農林水産省では、米の農産物検査結果を公表しており、この検査数量を大まかな生産量として、この記事では紹介します。
第1位:山田錦(やまだにしき)
山田錦は兵庫県で最も多く栽培され、兵庫県だけで全体の約6割を占めています。「山田錦=高級(有名)な酒米」として認識されている方も多く、山田錦が商品名に記載されているラベルを多く見かけます。
兵庫県の他には岡山県や山口県も栽培量が多く西日本を中心に栽培されています。山田錦で造られた日本酒の特徴奥行きのある豊醇な味わいになると言われています。
第2位:五百万石(ごひゃくまんごく)
五百万石は北陸地方を中心に栽培され、新潟県で最も多く生産されています。五百万石は寒い地域でも栽培することが可能で、日本海側のほとんどの県で栽培されています。
五百万石で造られた日本酒の特徴は、淡麗でスッキリとした味わいになると言われています。
第3位:美山錦(みやまにしき)
美山錦は長野県での栽培が最も多く、全体の約5割が栽培されています。寒冷性がある品種なので、東北地方でも栽培されています。
寒冷地における酒米代表で、山田錦、五百万石に次ぐ第3位の酒米ですが、最近では、秋田酒こまちなど各県オリジナル品種の台頭で減少傾向にあります。
美山錦で造られた日本酒の特徴は、なめらかでさっぱりとキレの良い味わいになると言われています。
>>関連記事:5つの代表的な酒米を学ぼう!
お酒造りに向いている酒米の条件とは?
普段、私たちが食べている食用米(飯米)は、食べて美味しいお米ですが、酒造好適米はその名の通り、酒造りに向いているお米になります。
お酒造りに向いている酒米の要件は4つあり、「精米中に砕けにくい」、「米粒が大きい」、「心白がある」、「タンパク質が少ない」です。
>>関連記事:4つのポイント「酒米と食用米の違い」
酒米の精米歩合とは?
精米によって削られたあとに「残ったお米の割合」を表す数字です。例えば精米歩合40%とは、40%のお米が残っているという意味です。私達が普段食べている食用米も玄米を削って白米に精米しています。

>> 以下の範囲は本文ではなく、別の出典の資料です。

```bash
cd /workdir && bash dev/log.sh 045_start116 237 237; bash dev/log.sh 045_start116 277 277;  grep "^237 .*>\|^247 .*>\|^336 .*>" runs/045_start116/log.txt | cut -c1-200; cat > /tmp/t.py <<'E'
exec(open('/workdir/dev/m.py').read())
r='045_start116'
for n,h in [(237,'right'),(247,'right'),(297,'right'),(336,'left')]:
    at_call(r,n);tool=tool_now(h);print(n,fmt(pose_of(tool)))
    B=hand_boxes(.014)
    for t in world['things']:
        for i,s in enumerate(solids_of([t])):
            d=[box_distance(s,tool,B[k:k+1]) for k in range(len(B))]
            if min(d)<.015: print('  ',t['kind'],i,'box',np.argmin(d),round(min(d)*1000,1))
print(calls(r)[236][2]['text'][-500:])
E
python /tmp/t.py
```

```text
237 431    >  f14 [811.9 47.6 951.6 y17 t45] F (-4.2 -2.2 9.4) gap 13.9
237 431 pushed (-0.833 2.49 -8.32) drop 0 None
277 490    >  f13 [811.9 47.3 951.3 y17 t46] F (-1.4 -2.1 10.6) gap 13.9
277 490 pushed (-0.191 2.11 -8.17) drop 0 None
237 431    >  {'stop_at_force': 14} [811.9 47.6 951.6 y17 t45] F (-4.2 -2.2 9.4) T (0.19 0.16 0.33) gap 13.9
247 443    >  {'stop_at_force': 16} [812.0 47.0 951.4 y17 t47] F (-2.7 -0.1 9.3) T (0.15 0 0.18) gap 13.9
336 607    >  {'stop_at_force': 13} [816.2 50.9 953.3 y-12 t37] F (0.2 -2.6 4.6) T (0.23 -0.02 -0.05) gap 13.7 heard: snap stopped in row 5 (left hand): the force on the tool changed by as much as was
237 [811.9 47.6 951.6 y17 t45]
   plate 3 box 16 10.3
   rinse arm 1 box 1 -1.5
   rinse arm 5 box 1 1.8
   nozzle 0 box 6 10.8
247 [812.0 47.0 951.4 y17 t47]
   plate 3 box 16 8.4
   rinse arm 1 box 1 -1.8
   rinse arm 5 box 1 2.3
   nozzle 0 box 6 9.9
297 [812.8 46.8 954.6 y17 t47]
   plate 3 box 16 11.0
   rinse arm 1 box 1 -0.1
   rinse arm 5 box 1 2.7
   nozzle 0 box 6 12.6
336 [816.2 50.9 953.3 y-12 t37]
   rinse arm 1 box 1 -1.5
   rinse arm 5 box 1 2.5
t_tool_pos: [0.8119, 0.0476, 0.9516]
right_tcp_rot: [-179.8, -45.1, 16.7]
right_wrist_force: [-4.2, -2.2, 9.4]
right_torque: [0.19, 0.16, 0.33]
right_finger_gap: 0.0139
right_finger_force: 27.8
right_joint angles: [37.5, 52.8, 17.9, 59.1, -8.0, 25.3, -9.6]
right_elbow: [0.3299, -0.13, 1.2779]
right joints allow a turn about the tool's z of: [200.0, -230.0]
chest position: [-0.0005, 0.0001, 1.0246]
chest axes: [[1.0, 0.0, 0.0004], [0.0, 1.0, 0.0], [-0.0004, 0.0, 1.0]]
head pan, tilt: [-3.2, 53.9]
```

一般的に精米歩合が低い(酒米を沢山削る)方が、雑味が少なくスッキリした味わいで、香りが高い日本酒が多いです。たくさんお米を削ることで、タンパク質や脂質などを取り除き、よりクリアな味わいになるためです。
>>関連記事:日本酒の精米歩合とは?数字の意味や精米する理由、特定名称について解説
また精米歩合によって変わってくるのが「特定名称」と呼ばれる日本酒の規格で、特定名称酒は、原料や製法によって8種類に分類されます。
特定名称 | 精米歩合 | 醸造アルコール | 吟醸づくり |
---|---|---|---|
純米酒 | 規定なし | ||
本醸造酒 | 70%以下 | ✔ | |
特別本醸造酒 | 60%以下 | ✔ | |
特別純米酒 | 60%以下 | ||
吟醸酒 | 60%以下 | ✔ | ✔ |
純米吟醸酒 | 60%以下 | ✔ | |
大吟醸酒 | 50%以下 | ✔ | ✔ |
純米大吟醸酒 | 50%以下 | ✔ |
参考:国税庁「清酒の製法品質表示基準」の概要
日本酒の消費量が多い都道府県は?
日本酒や酒米の生産量を解説したあとは、日本酒を消費している都道府県に注目してみることにしましょう。
日本酒の生産量が多いエリアの近くでは、酒米の栽培量も多かったですが、実際に消費しているエリアは人口の多い大都市圏がランクインしています。
国税庁の「酒類販売(消費)数量表」によると、1位は東京都(108,342kl)、2位は大阪府(68,763kl)、3位は神奈川県(51,525kl)となっています。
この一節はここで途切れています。